O Gerente, Chico Garcia e Duarte Cortes, vão nesta digressão de 2008, igualar o número de presenças consecutivas na maior festa do mundo, do famoso Ernest Hemingway. Olé!
Hemingway and Pamplona
Ernest Hemingway (1899-1961) came to Pamplona for the first time, travelling from Paris, on the 6th of July 1923, in the full swing of the Fiesta of San Fermin. The atmosphere in the city and, particularly, the gratuitous contest between man, bull and death made such an impression on him that he chose the fiesta as the backdrop to his first successful novel, "The Sun Also Rises", published three years later. Hemingway returned to the Fiesta of San Fermin eight times after that. His last visit was in 1959, five years after winning the Nobel Prize for Literature and two before his suicide in Ketchum (Idaho), on the eve of San Fermin.
The great American writer brought international fame to Pamplona’s fiesta. His contribution was decisive in converting a simple local festivity, practically unheard of abroad, into one of the world"s most famous celebrations and the destination ever since for thousands and thousands of foreign tourists, many seduced by his pen.
Many of the establishments which Hemingway frequented during his visits to the capital of Navarre can still be visited today: Bar Txoko, Hotel La Perla and Café Iruña, all in the Plaza del Castillo, and Hotel Yoldi, the bullfighters’ hotel. Other stop-off points on the “Hemingway route”, such as Hotel Quintana, Café Suizo or Casa Marceliano, have, however, disappeared.
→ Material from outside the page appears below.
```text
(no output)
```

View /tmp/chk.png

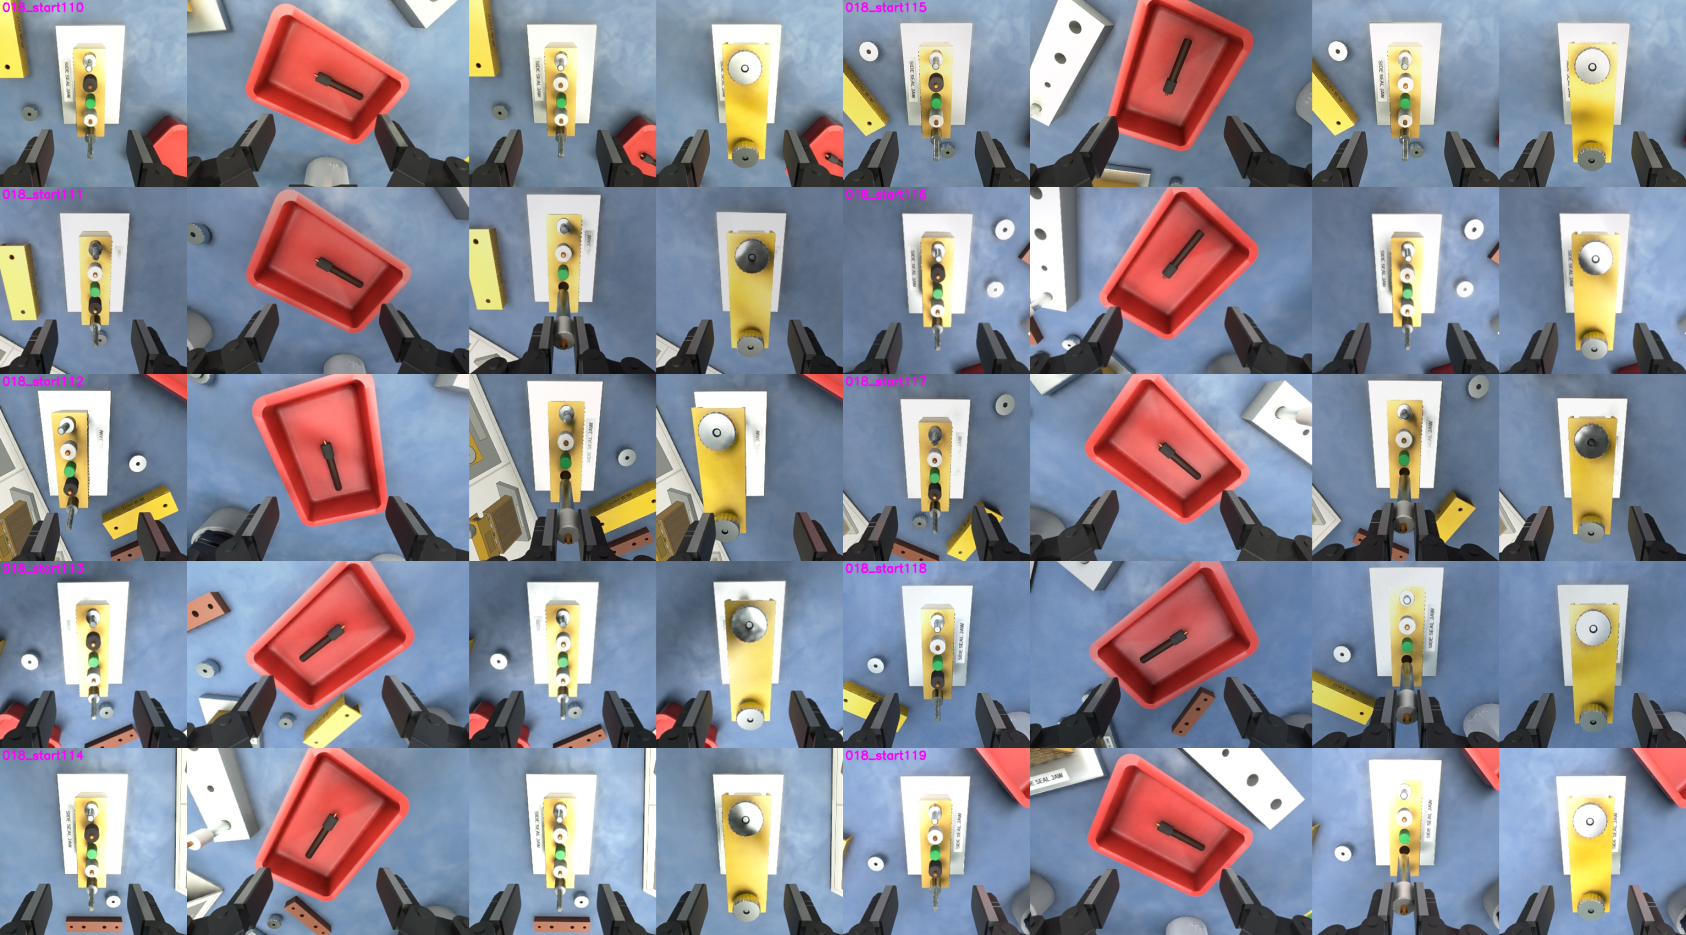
During that time, the novelist attended the Fiesta of San Fermin almost without fail. He came in 1923, 1924, 1925, 1926, 1927, 1929 and 1931. Following the parenthesis of the Spanish Civil War, in which he actively participated for the Republican cause, and WWII, he came back twice: 1953 and 1959. If anything can be said of Hemingway’s time in Pamplona, it is that he never came as a distant onlooker; the author lived the fiestas to the full, submerging himself totally in the atmosphere, as befitted his passionate and intensely vital temperament.
This representative of the so-called “lost generation” ran before the bulls, made friends with bullfighters -such as Antonio Ordóñez- and locals -such as Juanito Quintana-, ate, drank and lived with the locals, and experienced in their company the joy, heat and euphoria unique to the Fiesta of San Fermin... But he also saw the tragic side of the celebrations: he was witness to the first recorded death of a runner at the horns of a bull, 22-year-old Esteban Domeño, in 1924. Hemingway recounted this dramatic episode in The Sun Always Rises. Death in the Afternoon (1932) is also set in the bullfighting world.
Pamplona City Council paid tribute to Ernest Hemingway on the 6th of July 1968, unveiling a monument made by Luis Sanguino on the Paseo next to the Bullring bearing his name. His last wife, Mary Welsh, attended the event. The following dedication is recorded on the base of monument: A Ernest Hemingway, Premio Nobel de Literatura, amigo de este pueblo y admirador de sus fiestas, que supo descubrir y propagar (To Ernest Hemingway, Nobel Laureate in Literature, friend of this city and admirer of its fiestas, which he discovered and brought fame to). La Ciudad de Pamplona, San Fermín, 1968 (The City of Pamplona, San Fermin, 1968).
Many other famous figures have followed in Hemingway’s footsteps: among others, the film director Orson Welles, the actress Ava Gardner, Margeaux Hemingway, the writer’s granddaughter and, more recently, the playwright Arthur Miller, the photographer Inge Morat and Antillean Nobel Literature Laureate Derek Walcott.